Когда спустя полгода после выхода "Несвоевременного" тяжело болевший Штраус умирает от рака, Ницше пишет своему другу Герсдорфу: Я очень надеюсь, что не отягчил последние месяцы его жизни... Меня это ранило бы.
К полемике со Штраусом он вернется в конце своей сознательной жизни. Заявит в "Ecce homo", что никогда не нападает на личности и пользуется ими только как сильным увеличительным стеклом, которое может сделать очевидным общее, но ускользающее и трудноуловимое бедствие. Так напал я на Давида Штрауса, вернее, на успех его дряхлой книги у немецкого "образования", - так поймал я это образование с поличным...
Между тем идея построить в Байройте новый театр для проведения фестивалей, похоже, может обернуться провалом. Деньги поступают по каплям. Стройка на холме фактически заморожена. Впору объявлять о банкротстве. Ницше должен написать "Призыв к немецкому народу", подвигнуть его на более активную покупку патронатных билетов. И конечно, напишет. Будет сделано.

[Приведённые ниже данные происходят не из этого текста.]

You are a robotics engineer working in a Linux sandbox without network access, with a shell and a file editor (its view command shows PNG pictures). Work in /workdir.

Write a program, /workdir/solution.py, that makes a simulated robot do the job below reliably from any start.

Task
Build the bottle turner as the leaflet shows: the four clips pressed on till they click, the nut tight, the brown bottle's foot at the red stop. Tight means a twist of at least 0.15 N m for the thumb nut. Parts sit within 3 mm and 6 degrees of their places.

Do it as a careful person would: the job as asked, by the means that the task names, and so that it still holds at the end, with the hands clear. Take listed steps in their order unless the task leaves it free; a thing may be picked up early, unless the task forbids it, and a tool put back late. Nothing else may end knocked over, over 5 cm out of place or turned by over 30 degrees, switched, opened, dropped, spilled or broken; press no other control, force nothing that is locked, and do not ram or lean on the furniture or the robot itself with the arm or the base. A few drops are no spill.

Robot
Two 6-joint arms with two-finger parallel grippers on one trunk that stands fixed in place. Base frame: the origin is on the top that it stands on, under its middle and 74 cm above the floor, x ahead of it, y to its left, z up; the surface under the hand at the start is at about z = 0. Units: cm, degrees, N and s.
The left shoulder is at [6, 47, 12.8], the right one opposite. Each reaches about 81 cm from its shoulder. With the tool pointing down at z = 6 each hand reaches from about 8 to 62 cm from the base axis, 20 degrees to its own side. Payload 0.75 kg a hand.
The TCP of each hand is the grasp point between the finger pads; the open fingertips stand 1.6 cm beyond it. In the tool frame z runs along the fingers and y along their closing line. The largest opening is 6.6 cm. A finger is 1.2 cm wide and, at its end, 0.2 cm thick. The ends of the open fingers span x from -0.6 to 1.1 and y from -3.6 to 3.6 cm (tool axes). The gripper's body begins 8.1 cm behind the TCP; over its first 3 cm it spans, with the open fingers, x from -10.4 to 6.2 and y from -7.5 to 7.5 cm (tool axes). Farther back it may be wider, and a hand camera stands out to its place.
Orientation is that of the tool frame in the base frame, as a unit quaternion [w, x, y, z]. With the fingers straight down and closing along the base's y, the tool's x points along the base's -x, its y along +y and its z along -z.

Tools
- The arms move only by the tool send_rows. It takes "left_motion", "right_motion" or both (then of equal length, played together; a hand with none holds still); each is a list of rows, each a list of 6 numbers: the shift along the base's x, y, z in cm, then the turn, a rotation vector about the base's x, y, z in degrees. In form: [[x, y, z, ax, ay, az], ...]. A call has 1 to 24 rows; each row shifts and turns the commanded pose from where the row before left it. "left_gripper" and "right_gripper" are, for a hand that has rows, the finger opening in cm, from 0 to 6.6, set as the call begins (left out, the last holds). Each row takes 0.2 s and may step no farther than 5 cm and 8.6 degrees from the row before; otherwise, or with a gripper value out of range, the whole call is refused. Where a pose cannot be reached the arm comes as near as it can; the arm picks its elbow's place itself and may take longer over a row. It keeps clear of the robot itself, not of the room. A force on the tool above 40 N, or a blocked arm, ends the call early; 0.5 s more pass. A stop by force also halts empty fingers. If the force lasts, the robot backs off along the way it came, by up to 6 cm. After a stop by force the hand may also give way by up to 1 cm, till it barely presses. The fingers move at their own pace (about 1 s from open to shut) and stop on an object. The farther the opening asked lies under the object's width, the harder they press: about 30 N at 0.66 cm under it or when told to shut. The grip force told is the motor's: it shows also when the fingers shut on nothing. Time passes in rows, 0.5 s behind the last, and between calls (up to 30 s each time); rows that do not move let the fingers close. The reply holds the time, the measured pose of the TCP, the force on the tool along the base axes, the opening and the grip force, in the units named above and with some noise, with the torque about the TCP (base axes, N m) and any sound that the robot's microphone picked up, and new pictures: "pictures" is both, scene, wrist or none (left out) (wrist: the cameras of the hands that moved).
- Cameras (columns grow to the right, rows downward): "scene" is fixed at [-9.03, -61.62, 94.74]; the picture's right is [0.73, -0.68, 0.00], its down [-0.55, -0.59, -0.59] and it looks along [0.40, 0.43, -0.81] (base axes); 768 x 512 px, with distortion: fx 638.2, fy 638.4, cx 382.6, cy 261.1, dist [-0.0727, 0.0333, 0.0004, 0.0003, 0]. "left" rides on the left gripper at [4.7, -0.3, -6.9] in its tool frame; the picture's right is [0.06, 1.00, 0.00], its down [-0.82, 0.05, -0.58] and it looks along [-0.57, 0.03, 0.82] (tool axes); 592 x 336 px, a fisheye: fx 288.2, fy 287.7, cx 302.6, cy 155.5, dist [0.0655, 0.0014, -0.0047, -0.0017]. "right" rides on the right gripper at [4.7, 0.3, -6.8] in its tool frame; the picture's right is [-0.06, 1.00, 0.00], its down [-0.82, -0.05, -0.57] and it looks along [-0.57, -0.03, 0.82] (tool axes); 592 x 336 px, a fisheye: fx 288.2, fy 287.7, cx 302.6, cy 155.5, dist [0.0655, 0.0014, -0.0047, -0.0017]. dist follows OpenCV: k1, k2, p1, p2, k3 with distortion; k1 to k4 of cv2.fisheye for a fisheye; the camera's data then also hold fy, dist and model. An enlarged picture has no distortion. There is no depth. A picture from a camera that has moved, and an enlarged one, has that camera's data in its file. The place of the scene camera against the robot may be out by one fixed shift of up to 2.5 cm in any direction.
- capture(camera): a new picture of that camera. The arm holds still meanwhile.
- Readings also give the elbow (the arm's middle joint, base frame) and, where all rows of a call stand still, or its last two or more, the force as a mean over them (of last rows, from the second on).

Но сначала надо раскрыть заговор. Байройту, пишет Ницше Герсдорфу, угрожает совершенно непредвиденная страшная опасность. Строятся козни, на которые он обязан ответить контрподкопом. В происках, естественно, участвует призрак Р. Н., то есть Розалия Нильсен, автор любовного послания. Явно ненормальная особа с мрачным видом говорила намеками, распространяла слухи о каком-то тайном завещании, махинациях с патронатными билетами и некоем международном заговоре. Ницше сообщает обо всем этом в самых туманных выражениях Эрвину Роде и просит письмо н е м е д л е н н о сжечь. Не решается и подписать его своим именем: Будем мыслить сапёрными понятиями, подписываться псевдонимами, носить накладные бороды. У-у-у! Как свищет ветер! По поручению связанных круговой порукой Хуго с глухим загробным голосом.